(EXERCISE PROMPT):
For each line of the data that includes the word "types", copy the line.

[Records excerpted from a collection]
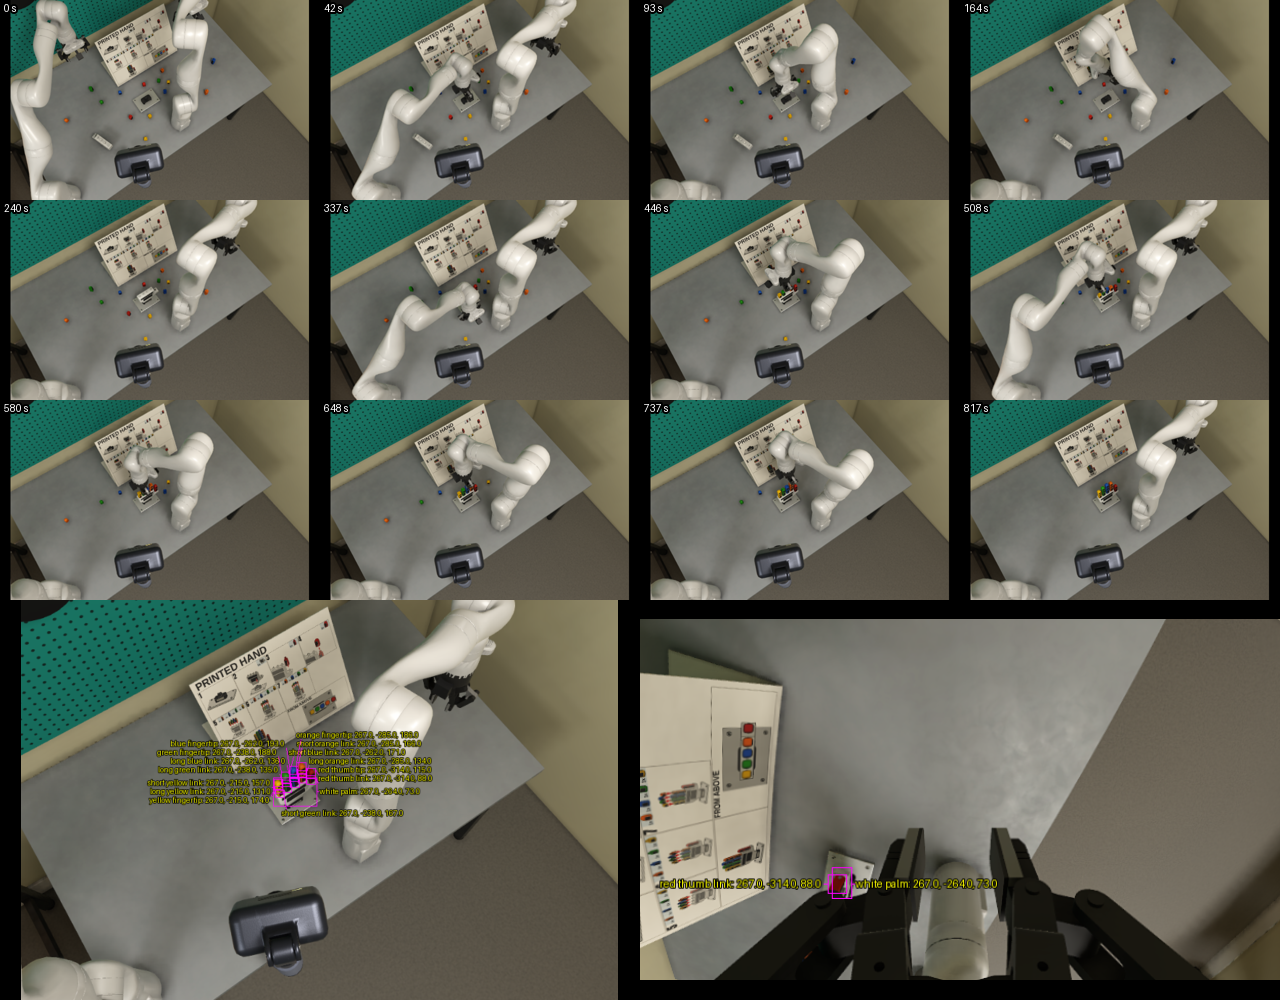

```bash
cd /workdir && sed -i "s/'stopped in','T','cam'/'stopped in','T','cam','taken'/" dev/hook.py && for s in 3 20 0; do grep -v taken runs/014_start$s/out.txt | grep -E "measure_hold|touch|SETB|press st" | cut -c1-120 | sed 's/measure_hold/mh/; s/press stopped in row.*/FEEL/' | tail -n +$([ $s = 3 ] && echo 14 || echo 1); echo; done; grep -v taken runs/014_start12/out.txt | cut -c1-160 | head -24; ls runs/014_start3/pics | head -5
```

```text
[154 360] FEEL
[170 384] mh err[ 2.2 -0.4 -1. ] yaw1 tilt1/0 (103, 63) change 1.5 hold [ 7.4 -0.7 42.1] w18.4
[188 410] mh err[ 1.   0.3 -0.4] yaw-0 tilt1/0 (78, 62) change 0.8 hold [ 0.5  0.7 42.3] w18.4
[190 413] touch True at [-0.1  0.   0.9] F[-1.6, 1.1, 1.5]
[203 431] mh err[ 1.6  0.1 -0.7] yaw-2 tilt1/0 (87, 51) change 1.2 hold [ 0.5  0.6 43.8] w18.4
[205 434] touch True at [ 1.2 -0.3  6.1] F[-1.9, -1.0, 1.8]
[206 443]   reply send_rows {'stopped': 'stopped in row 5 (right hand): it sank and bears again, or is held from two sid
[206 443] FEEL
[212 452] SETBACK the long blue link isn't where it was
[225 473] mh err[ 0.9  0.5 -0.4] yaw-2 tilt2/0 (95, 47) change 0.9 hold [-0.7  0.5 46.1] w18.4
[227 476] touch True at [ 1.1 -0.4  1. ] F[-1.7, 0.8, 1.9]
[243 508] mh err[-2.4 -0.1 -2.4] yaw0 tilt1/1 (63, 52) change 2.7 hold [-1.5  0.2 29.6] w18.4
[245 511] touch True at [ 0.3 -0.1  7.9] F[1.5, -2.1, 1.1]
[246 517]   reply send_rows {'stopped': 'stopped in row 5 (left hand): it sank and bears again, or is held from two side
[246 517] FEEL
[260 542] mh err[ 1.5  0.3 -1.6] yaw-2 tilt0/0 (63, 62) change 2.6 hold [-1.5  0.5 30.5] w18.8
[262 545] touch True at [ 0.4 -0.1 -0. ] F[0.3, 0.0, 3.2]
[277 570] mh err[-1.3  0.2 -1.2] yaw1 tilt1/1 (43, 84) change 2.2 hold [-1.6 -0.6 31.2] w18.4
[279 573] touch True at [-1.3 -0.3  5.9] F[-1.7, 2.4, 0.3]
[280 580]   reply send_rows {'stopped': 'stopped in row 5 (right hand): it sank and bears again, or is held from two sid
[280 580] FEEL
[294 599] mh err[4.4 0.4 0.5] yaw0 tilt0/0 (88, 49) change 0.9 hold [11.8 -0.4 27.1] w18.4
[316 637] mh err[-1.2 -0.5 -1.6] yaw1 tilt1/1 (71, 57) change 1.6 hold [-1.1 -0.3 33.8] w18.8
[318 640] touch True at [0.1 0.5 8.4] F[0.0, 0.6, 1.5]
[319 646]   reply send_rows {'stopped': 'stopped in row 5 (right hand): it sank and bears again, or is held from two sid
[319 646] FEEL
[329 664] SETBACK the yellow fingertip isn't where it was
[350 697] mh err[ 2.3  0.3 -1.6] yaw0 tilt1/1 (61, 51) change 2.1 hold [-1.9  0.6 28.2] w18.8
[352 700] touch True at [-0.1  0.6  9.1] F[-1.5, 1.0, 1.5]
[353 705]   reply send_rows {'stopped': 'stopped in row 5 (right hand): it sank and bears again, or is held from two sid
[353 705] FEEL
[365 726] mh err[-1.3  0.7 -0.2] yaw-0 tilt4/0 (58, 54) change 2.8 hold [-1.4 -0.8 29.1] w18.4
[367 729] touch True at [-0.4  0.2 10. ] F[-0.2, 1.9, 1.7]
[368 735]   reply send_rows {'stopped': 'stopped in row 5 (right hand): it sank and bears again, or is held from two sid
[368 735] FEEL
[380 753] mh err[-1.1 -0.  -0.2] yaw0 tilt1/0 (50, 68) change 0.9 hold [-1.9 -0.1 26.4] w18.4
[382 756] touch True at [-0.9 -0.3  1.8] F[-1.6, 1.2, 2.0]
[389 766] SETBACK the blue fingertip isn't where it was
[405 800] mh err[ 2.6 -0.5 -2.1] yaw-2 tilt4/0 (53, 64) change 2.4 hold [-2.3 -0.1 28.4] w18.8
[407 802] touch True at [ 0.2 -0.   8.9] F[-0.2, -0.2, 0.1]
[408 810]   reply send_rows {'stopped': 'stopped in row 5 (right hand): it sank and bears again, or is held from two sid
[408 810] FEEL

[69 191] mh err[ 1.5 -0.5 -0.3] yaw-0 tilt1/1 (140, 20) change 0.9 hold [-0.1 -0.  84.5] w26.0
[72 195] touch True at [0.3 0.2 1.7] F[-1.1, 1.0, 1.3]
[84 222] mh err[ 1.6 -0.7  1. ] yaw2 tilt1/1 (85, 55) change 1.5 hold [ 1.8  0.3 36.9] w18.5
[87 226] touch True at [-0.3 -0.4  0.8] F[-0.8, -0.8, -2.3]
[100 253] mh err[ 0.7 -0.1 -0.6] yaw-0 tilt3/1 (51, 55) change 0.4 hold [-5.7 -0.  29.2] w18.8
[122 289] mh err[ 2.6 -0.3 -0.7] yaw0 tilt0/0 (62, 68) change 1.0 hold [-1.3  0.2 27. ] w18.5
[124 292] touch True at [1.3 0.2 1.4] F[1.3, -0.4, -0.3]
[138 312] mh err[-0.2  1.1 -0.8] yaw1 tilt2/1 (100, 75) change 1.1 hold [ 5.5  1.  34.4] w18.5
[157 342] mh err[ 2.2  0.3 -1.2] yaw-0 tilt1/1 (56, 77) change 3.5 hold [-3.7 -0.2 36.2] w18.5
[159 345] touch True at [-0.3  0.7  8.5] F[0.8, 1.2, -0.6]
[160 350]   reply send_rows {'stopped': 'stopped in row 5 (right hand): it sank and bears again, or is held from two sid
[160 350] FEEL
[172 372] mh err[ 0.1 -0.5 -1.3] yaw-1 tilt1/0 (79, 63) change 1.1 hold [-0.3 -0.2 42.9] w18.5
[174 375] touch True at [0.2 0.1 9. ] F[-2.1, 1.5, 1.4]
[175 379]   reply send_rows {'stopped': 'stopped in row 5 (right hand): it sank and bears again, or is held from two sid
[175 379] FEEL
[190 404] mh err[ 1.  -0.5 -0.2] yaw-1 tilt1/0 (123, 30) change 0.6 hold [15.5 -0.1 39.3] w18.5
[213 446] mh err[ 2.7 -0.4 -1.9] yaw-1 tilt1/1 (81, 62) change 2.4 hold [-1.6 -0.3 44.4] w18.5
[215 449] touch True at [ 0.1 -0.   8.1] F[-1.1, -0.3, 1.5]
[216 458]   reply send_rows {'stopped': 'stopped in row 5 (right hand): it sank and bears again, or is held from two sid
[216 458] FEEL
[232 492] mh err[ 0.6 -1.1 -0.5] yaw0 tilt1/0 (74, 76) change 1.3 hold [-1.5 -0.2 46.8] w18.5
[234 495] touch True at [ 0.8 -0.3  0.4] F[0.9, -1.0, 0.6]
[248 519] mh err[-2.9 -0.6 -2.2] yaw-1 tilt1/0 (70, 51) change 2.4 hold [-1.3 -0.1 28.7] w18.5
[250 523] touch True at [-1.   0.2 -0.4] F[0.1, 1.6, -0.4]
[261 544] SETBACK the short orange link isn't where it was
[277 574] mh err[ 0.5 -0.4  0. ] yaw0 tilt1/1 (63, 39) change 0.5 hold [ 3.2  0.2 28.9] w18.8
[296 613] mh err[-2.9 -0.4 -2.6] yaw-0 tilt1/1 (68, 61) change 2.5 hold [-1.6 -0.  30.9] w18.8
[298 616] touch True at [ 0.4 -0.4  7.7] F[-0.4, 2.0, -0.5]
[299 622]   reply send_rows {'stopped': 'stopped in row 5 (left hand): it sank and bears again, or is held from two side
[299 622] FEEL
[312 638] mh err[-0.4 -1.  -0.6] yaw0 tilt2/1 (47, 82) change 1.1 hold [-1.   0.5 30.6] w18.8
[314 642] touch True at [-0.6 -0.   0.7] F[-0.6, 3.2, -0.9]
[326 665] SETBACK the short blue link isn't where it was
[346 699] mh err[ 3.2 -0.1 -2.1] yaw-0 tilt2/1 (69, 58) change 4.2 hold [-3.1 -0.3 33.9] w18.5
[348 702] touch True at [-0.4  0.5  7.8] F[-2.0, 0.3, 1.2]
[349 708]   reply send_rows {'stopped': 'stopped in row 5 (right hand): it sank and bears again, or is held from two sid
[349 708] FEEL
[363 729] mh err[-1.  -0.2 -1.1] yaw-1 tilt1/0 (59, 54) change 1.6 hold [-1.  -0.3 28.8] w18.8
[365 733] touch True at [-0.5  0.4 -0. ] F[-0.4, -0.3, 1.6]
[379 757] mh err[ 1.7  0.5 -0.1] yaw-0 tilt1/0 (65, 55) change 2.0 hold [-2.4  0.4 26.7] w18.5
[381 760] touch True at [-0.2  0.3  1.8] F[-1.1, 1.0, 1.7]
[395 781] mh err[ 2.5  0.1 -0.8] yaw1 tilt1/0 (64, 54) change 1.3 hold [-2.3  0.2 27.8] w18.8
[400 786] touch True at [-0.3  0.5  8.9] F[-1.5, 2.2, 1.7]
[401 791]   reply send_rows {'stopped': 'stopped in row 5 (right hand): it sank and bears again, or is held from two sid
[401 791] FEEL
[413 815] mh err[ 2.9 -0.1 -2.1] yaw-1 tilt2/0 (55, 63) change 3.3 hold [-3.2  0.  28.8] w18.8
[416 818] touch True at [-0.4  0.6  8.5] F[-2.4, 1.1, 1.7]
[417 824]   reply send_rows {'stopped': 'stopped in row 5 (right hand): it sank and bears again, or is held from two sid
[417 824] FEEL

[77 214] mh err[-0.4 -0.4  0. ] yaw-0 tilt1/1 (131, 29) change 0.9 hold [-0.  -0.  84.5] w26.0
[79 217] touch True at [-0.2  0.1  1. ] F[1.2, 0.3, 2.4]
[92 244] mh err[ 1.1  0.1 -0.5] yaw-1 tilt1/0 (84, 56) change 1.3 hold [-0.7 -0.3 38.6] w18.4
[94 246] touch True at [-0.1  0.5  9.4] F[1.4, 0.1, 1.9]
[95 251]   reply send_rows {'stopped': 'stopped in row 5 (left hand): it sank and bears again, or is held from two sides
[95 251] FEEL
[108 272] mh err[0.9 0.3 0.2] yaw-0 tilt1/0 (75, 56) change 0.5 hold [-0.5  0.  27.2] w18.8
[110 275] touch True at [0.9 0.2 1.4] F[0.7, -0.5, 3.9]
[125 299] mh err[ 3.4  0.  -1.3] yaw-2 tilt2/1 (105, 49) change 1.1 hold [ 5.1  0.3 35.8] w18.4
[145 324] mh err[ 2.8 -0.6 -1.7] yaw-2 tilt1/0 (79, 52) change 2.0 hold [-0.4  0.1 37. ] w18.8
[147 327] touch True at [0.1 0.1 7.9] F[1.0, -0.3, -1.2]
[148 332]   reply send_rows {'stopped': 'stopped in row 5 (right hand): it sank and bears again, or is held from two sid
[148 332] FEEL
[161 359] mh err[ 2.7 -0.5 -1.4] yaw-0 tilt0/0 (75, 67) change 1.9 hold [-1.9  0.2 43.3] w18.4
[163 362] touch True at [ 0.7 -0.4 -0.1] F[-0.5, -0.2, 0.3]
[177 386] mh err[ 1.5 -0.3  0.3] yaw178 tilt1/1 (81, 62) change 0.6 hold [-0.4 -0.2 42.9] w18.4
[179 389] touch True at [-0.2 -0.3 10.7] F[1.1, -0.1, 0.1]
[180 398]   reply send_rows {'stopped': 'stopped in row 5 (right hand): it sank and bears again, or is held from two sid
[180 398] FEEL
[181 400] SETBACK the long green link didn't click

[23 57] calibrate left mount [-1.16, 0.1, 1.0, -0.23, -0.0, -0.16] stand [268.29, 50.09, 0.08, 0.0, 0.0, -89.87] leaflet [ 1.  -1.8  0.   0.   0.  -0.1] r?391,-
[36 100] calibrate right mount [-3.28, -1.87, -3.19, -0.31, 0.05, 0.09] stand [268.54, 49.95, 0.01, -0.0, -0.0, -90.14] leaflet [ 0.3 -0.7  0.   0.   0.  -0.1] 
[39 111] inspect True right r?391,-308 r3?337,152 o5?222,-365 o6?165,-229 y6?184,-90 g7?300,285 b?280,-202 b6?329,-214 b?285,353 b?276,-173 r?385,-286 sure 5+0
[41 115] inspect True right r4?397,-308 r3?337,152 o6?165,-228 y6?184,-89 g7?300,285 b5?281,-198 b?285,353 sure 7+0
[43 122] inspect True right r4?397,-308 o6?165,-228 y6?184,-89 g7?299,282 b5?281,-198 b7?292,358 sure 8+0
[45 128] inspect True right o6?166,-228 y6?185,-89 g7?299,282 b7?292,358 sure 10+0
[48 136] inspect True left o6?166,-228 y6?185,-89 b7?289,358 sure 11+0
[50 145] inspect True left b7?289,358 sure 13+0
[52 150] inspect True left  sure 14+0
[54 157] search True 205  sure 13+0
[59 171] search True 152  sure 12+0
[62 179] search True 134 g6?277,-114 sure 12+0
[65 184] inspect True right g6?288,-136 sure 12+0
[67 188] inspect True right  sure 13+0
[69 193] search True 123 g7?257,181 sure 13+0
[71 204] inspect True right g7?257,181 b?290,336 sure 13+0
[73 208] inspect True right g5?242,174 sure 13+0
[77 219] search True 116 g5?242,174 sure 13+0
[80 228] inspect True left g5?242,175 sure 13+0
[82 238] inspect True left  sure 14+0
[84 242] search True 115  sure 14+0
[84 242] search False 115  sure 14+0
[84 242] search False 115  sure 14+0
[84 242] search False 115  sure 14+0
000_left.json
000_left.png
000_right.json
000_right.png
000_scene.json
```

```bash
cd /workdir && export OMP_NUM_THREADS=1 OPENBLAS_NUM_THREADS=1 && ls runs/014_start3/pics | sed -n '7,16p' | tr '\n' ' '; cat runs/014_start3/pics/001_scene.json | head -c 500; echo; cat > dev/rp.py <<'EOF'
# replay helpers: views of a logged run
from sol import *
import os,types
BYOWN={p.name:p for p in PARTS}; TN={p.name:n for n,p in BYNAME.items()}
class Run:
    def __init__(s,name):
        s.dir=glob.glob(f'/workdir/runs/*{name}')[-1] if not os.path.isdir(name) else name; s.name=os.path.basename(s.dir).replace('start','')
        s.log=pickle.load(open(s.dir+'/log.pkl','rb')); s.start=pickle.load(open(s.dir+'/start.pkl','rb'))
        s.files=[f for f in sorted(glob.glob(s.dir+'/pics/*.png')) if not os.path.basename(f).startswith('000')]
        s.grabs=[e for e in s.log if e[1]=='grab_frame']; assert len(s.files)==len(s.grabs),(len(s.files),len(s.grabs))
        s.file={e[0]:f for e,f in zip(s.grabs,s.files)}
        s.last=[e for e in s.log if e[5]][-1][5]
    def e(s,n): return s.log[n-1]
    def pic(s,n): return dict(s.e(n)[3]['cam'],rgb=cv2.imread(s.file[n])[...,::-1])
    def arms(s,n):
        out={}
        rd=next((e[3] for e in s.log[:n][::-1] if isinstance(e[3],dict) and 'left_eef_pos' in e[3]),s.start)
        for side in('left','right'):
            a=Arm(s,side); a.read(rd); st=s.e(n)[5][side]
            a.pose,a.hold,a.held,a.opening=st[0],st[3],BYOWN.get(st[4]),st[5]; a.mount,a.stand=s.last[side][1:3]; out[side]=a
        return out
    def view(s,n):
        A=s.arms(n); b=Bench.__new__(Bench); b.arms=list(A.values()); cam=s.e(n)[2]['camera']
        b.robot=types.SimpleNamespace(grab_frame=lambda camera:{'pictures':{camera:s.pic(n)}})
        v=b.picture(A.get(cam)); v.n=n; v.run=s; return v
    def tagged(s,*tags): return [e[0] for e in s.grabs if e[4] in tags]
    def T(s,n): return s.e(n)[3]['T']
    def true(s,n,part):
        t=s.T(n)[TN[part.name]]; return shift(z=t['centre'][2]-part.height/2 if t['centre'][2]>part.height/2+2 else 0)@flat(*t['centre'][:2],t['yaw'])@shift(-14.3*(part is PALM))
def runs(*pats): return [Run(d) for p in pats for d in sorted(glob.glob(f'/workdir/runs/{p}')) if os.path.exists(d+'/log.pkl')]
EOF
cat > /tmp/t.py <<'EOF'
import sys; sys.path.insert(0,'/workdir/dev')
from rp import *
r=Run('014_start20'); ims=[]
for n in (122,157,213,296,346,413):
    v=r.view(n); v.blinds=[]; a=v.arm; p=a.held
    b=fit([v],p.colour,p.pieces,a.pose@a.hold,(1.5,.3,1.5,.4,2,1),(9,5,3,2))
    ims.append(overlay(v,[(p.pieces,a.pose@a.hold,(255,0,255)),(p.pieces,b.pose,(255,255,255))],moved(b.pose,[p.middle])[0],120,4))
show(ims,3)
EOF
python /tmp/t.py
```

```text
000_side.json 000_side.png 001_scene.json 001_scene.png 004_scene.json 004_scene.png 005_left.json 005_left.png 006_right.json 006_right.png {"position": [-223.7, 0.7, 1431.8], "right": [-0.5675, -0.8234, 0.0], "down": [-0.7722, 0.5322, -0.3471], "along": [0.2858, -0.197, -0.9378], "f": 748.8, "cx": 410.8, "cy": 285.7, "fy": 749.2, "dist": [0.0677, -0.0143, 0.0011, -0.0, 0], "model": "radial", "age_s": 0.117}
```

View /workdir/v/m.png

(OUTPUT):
import os,types
        b.robot=types.SimpleNamespace(grab_frame=lambda camera:{'pictures':{camera:s.pic(n)}})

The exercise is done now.